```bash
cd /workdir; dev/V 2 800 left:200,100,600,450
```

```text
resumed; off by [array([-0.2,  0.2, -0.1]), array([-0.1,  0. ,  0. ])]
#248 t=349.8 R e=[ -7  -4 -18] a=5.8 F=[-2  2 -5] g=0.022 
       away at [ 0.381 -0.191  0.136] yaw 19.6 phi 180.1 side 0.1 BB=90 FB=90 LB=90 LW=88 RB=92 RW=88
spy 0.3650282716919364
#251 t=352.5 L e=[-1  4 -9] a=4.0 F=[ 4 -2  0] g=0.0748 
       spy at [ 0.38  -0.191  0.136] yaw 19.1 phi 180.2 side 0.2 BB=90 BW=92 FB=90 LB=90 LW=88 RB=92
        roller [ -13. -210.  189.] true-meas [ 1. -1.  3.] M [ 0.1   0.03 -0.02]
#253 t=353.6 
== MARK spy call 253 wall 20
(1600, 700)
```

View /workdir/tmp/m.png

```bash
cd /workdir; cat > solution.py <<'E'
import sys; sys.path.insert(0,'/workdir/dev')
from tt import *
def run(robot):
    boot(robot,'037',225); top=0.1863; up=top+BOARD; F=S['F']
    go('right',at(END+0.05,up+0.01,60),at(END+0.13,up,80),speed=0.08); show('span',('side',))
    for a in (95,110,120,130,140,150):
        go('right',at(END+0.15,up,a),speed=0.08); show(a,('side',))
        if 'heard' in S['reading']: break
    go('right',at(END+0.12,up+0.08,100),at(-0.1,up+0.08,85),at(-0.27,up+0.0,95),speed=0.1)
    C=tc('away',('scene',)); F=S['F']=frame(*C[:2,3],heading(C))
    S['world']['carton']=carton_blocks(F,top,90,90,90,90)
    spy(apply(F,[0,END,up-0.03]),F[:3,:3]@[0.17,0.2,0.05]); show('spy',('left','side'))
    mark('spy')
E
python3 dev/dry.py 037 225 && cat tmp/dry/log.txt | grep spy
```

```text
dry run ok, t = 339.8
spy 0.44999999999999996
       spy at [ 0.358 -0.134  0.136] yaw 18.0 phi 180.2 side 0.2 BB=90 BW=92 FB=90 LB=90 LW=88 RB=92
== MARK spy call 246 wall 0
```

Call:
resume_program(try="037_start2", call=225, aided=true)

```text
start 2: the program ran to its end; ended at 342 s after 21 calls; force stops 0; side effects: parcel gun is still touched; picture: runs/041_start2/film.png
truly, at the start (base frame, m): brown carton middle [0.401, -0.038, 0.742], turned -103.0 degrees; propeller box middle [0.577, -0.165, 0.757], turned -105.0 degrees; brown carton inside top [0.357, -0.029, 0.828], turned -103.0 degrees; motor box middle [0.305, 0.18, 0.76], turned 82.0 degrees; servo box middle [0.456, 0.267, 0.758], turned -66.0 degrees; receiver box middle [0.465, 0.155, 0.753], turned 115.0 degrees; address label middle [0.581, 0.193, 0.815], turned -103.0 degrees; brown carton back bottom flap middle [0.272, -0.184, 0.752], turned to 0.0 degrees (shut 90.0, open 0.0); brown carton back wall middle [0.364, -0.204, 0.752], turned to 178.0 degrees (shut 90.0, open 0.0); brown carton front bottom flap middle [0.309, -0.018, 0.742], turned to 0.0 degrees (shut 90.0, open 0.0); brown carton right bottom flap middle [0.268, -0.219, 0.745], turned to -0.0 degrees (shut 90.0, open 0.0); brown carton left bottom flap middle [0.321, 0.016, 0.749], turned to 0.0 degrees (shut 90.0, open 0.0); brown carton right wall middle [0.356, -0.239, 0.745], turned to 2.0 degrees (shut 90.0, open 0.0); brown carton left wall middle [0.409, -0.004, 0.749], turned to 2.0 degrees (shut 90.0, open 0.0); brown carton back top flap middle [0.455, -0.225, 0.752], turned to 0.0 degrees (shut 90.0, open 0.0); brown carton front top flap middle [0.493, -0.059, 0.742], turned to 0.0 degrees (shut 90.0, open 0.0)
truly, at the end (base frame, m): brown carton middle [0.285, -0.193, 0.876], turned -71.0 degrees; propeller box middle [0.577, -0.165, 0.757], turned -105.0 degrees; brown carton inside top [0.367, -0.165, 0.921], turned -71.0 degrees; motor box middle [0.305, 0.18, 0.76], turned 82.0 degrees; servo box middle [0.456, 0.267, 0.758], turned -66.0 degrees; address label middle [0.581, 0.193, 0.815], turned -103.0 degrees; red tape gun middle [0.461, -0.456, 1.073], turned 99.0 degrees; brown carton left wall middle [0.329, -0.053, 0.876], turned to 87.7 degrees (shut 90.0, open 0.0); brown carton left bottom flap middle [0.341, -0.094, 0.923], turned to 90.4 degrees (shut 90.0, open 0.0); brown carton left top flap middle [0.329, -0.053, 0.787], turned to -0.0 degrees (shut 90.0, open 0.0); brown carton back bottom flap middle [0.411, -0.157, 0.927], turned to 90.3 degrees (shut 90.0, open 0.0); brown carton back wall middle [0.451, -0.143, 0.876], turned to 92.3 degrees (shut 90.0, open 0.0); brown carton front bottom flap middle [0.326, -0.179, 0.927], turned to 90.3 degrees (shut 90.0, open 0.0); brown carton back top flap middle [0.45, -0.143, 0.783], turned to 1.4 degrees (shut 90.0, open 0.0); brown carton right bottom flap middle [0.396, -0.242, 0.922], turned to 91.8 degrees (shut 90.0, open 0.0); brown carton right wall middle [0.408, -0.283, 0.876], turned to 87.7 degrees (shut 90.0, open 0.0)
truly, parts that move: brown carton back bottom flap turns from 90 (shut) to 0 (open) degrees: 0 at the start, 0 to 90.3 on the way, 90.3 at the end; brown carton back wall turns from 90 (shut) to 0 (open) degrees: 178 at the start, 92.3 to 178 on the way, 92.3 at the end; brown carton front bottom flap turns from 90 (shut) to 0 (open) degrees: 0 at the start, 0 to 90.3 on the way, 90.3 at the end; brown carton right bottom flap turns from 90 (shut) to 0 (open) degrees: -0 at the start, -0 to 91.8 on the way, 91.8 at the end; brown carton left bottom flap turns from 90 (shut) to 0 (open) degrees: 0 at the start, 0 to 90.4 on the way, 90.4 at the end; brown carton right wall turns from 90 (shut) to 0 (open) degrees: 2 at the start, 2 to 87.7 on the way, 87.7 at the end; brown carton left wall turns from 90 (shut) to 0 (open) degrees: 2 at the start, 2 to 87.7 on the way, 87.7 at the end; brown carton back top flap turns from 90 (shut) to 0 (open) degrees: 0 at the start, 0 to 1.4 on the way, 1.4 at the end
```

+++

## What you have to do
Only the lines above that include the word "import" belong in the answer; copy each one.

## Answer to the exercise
import sys; sys.path.insert(0,'/workdir/dev')
from tt import *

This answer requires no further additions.